— Как раз вы можете остаться, — предлагаю я, но без особого желания.
Вчера я была рада видеть ее, и если б Лера дождалась окончания презентации, отпраздновала бы со мной это событие, сегодня мы опять души друг в друге не чаяли бы. Но все случившееся вечером и эти ночные кошмары, похоже, выжгли в моей душе все, что только начало прорастать.
— Я думаю, вам стоит поговорить, — она бросает короткий взгляд на Власа.
И от этого стремительного движения ее глаз что-то лопается во мне, последняя пленка, удерживающая плотину злости.
— Хочешь с ним переспать? — спрашиваю у сестры. — Ты же всегда этого хотела. Я могу часок погулять с младенцем. Вам тут никто не помешает.
Замечаю, как Влас удивленно задрал брови, и кожей чувствую, что сейчас он смотрит на Леру другими глазами. Она уже не просто моя сестра, в гости к которой его никогда особенно не тянуло, она — женщина, которая хочет его. Давно хочет.
— Что ты несешь? — Лера прижимает к груди ребенка и, подхватив сумку, отступает к двери.
— Малыгин не будет против, — заверяю я. — Он готов удовлетворить всех баб на свете. Пользуйся, пока он не сбежал из Москвы. Кобелина из него что надо!
— Ты, ты… — она начинает заикаться, и я вспоминаю, что от этого сестре пришлось лечиться в детстве. Как-то уже и забылось, что она была заикой, и так страдала от этого, что почти не раскрывала рта.
Влас встает между нами, хотя мы не на ринге, и драка невозможна. Мы ведь сестры. Мы так привязаны друг к другу.
— Ты иди, Лера, — советует он. — Мы тут сами разберемся.

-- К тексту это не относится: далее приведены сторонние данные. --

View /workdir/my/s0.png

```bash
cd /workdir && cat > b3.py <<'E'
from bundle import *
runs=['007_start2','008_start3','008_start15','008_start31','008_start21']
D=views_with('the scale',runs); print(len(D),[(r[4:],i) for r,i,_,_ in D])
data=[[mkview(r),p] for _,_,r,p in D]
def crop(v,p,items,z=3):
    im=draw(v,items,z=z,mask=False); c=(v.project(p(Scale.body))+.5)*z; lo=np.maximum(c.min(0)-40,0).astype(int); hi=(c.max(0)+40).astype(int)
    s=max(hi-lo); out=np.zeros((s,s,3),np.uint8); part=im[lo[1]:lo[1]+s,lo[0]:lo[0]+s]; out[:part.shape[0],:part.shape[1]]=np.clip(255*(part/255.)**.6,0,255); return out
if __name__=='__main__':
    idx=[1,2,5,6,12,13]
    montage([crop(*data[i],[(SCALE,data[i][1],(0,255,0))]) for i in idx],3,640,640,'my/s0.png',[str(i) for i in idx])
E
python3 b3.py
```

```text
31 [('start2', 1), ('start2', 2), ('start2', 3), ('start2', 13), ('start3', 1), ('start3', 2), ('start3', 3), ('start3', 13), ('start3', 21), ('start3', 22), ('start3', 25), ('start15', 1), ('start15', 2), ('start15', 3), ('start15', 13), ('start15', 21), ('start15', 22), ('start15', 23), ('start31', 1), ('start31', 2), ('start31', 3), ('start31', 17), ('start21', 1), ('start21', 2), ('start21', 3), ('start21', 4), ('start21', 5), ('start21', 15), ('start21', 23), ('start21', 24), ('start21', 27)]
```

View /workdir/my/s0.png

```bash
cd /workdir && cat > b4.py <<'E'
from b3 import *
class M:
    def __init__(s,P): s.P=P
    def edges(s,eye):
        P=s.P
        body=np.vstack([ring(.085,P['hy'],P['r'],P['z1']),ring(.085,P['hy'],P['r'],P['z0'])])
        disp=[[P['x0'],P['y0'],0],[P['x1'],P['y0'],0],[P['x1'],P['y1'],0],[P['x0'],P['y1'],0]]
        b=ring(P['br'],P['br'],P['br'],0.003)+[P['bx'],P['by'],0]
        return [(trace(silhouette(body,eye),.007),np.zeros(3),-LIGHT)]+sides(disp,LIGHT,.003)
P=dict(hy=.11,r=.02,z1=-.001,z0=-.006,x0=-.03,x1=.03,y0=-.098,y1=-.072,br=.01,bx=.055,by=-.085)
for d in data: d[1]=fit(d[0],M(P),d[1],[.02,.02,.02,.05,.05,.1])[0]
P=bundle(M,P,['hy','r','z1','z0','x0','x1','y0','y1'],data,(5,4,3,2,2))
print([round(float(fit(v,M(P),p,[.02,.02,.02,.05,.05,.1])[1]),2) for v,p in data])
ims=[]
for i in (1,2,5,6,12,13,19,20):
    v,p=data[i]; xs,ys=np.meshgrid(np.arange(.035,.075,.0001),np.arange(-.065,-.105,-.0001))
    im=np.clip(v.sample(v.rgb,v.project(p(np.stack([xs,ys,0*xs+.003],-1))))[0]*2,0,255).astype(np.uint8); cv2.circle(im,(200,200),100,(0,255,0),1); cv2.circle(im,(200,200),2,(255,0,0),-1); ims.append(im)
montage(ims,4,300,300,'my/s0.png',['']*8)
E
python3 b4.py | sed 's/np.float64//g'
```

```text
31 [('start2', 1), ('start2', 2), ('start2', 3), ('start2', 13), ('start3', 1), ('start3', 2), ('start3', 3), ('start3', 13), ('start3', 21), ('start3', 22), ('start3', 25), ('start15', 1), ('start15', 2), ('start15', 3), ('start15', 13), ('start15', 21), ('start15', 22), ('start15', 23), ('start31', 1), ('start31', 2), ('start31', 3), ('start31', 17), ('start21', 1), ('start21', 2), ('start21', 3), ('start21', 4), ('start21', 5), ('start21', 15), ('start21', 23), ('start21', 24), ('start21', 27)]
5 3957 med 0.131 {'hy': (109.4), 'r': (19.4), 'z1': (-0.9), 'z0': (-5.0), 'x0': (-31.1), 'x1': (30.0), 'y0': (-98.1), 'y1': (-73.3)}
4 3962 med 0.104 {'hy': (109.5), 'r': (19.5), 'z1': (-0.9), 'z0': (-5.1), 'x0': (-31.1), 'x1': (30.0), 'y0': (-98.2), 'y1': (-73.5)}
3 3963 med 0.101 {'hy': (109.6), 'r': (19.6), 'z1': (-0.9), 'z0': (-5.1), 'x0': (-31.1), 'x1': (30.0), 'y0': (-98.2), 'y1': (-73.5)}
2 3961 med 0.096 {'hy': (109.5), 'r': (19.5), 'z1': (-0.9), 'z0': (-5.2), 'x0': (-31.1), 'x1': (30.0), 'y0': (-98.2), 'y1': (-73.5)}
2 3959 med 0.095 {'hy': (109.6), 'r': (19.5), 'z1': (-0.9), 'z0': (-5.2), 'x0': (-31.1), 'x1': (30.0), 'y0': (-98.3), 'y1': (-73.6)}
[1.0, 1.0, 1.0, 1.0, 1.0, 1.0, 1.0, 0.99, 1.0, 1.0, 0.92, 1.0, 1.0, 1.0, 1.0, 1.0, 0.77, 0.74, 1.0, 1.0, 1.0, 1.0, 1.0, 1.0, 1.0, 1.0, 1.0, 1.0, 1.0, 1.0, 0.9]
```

— Нет, это ты уходи, — протестую я, начиная выбираться из кресла. — Хотя и ты тоже… Чего вам всем понадобилось в моем доме? Победители явились полюбопытствовать? Восторжествовать желаете? Только я вам все ваше телевидение испорчу! Я — не побежденная, понятно вам? Что с того, что тебе достался мой ребенок, а тебе — баба с силиконовой грудью? Мне все равно досталось нечто большее, чего вам даже не понять!
— Что именно? — спрашивает Лера, больше не заикаясь.
— У нее не силиконовая грудь, — говорит Влас.
Они пришпиливают меня с двух сторон, я обвисаю на острых кольях тряпичной куклой. Оказывается, Влас наслаждался живым телом? Прекрасным, судя по тому, что я успела разглядеть… Никакого разочарования и быть не могло. Сплошной восторг и упоение. Утопил бедняжку, наверное, в своей бесцветной лаве…
Внутренне встряхиваюсь: это все ерунда! Вот то, что пробормотала Лера… Неужели она всерьез не считает, что мой талант заслуживает жертвы детьми? Не со зла притворяется, а… Может, она вообще не особо ценит мои книги? Я ведь никогда не спрашивала, мне казалось это естественным, как если бы мы с сестрой были единым разумом. Но она — другая. И теперь мне кажется это столь очевидным, что дрожь по ногам: «Я в ее глазах — всего лишь тщеславная бездарность?!» И наотмашь: «А если я и есть бездарность?»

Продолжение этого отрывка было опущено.